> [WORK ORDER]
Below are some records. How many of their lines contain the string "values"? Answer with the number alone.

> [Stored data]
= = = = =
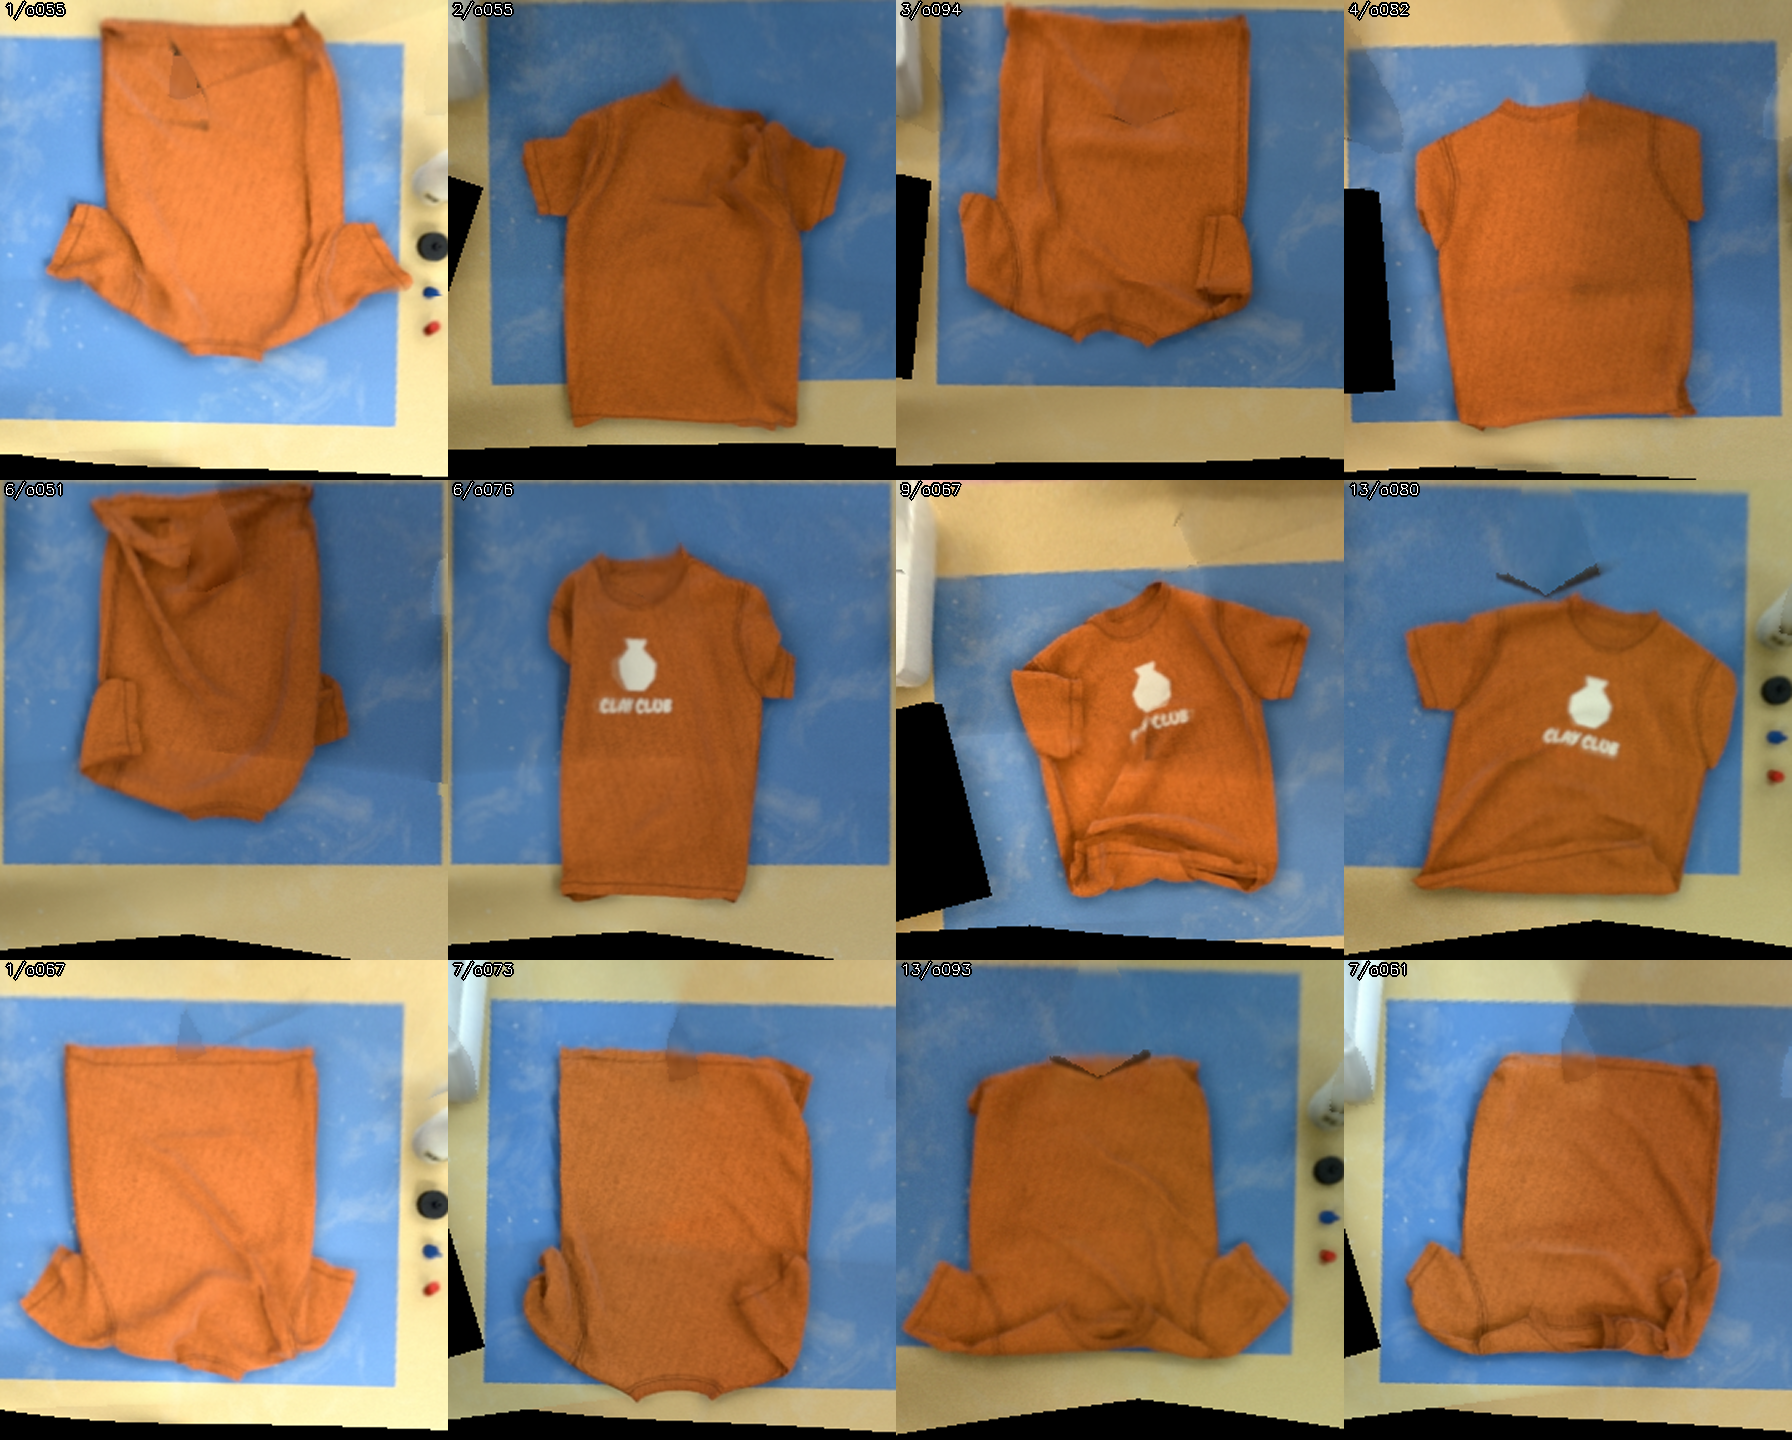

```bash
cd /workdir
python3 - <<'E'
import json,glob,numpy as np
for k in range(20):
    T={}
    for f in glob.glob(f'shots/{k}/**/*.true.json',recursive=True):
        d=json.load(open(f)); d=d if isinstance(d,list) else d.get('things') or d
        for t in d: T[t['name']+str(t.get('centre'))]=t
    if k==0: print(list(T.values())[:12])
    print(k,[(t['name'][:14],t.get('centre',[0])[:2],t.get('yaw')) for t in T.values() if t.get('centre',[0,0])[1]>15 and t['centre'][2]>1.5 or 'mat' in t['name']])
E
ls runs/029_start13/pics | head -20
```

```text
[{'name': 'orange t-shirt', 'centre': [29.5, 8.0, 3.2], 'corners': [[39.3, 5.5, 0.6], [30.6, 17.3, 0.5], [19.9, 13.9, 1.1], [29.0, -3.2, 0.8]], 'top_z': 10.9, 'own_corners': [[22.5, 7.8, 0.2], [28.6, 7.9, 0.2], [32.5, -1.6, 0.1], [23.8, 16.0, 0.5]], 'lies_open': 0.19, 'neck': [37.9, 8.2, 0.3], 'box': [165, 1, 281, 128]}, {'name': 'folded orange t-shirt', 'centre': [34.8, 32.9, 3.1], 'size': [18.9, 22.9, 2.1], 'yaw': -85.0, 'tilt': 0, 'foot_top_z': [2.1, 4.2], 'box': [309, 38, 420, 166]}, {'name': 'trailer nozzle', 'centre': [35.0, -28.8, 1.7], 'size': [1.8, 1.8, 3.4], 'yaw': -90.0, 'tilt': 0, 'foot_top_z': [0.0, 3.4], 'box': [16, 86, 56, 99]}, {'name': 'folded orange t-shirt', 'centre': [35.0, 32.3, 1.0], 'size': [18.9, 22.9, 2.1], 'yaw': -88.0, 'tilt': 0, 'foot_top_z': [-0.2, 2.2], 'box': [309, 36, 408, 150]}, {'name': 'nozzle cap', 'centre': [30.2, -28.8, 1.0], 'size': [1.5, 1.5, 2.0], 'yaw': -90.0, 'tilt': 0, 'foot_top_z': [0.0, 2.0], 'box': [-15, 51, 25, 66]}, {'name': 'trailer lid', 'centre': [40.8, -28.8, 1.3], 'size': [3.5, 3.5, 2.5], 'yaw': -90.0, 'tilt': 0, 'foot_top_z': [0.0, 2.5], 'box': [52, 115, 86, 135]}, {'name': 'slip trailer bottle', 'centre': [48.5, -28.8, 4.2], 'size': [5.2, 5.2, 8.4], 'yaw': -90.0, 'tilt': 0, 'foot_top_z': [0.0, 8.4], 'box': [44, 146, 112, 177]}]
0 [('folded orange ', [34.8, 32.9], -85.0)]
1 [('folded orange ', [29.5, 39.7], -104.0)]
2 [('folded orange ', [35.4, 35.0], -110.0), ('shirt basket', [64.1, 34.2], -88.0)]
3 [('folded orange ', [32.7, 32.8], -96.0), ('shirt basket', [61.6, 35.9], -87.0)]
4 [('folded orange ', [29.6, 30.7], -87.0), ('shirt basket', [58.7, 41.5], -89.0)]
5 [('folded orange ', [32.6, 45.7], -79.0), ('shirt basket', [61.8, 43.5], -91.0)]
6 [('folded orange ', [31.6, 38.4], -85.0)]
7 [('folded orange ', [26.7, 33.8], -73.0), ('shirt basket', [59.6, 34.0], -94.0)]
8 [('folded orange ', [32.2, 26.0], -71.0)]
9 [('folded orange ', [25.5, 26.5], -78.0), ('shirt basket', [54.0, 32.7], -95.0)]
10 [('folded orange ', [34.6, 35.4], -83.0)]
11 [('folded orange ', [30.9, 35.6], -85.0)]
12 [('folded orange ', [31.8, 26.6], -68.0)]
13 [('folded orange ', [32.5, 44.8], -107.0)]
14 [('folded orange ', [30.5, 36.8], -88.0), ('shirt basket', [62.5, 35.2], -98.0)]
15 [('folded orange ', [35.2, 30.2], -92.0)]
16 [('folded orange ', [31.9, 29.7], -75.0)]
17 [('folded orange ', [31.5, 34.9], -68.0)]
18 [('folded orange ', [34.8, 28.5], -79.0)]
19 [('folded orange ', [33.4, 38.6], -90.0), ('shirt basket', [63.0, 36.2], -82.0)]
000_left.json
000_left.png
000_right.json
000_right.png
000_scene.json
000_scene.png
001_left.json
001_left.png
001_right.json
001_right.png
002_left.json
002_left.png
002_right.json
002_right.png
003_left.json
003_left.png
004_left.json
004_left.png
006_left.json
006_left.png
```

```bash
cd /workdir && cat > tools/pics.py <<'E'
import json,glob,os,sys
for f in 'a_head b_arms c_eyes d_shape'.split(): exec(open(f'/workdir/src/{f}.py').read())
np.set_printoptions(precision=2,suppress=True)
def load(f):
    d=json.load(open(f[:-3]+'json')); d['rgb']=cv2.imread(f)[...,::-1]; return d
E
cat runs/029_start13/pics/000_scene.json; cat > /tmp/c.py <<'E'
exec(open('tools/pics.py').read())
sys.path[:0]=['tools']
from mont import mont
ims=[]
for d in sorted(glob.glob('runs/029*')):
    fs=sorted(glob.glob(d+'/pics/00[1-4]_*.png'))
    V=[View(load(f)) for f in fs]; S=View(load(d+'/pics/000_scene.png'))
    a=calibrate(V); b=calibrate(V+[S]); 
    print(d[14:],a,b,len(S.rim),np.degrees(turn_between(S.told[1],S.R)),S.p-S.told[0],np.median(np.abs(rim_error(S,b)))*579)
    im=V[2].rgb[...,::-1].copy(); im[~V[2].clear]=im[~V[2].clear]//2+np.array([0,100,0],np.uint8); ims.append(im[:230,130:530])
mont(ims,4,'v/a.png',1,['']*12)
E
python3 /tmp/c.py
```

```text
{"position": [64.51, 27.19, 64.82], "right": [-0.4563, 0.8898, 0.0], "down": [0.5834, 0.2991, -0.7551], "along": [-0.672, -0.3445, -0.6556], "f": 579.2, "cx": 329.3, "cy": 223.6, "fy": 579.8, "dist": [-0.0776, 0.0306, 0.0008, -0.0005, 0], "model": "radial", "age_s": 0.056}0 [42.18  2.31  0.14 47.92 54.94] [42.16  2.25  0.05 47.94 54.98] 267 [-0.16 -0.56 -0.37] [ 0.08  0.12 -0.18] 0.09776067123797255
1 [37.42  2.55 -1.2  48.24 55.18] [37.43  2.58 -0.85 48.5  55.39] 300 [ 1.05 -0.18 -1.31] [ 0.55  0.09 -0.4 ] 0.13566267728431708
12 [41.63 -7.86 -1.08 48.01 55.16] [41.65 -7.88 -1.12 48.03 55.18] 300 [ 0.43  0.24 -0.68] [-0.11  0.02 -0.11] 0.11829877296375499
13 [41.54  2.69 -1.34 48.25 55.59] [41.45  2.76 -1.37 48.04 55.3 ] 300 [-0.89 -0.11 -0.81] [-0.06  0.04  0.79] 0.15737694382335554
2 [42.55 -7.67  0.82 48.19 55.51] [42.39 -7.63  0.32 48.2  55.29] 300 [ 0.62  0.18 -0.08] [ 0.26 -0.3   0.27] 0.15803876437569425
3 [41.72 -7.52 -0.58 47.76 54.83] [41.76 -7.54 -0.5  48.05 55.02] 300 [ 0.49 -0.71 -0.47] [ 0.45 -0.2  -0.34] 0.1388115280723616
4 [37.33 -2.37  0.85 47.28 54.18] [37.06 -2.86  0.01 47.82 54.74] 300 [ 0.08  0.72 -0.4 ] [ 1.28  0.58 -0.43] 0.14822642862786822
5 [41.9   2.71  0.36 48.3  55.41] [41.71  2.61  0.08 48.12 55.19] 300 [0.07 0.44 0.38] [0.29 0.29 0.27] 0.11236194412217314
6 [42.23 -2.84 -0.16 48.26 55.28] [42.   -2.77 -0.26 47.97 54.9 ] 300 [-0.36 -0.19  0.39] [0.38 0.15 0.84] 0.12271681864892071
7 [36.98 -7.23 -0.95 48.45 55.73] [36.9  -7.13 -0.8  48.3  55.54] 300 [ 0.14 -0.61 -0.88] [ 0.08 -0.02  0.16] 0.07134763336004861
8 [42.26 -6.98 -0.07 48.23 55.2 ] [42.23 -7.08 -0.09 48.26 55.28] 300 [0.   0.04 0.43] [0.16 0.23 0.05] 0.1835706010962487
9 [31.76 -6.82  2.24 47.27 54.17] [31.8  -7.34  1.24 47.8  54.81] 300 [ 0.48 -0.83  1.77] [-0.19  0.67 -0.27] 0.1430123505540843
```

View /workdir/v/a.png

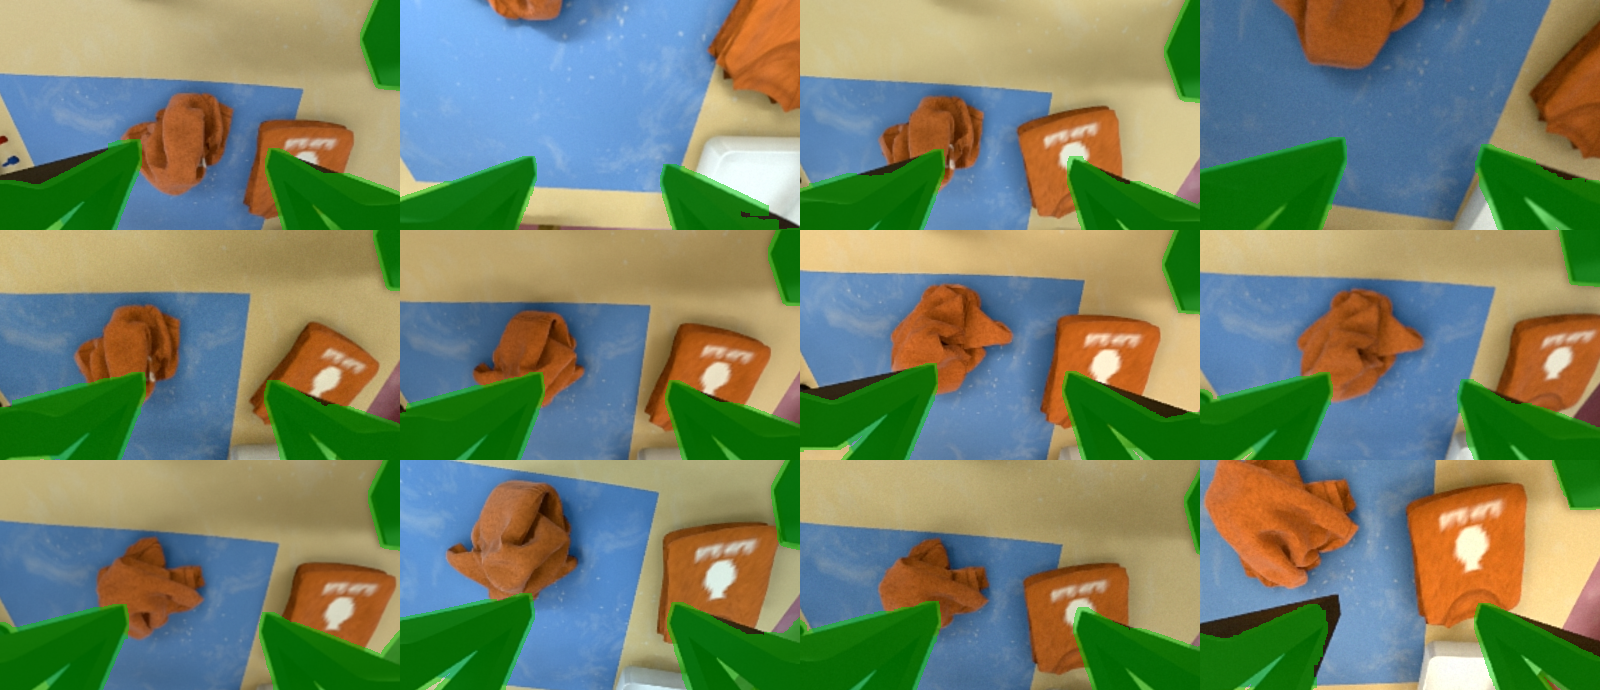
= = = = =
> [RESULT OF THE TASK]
2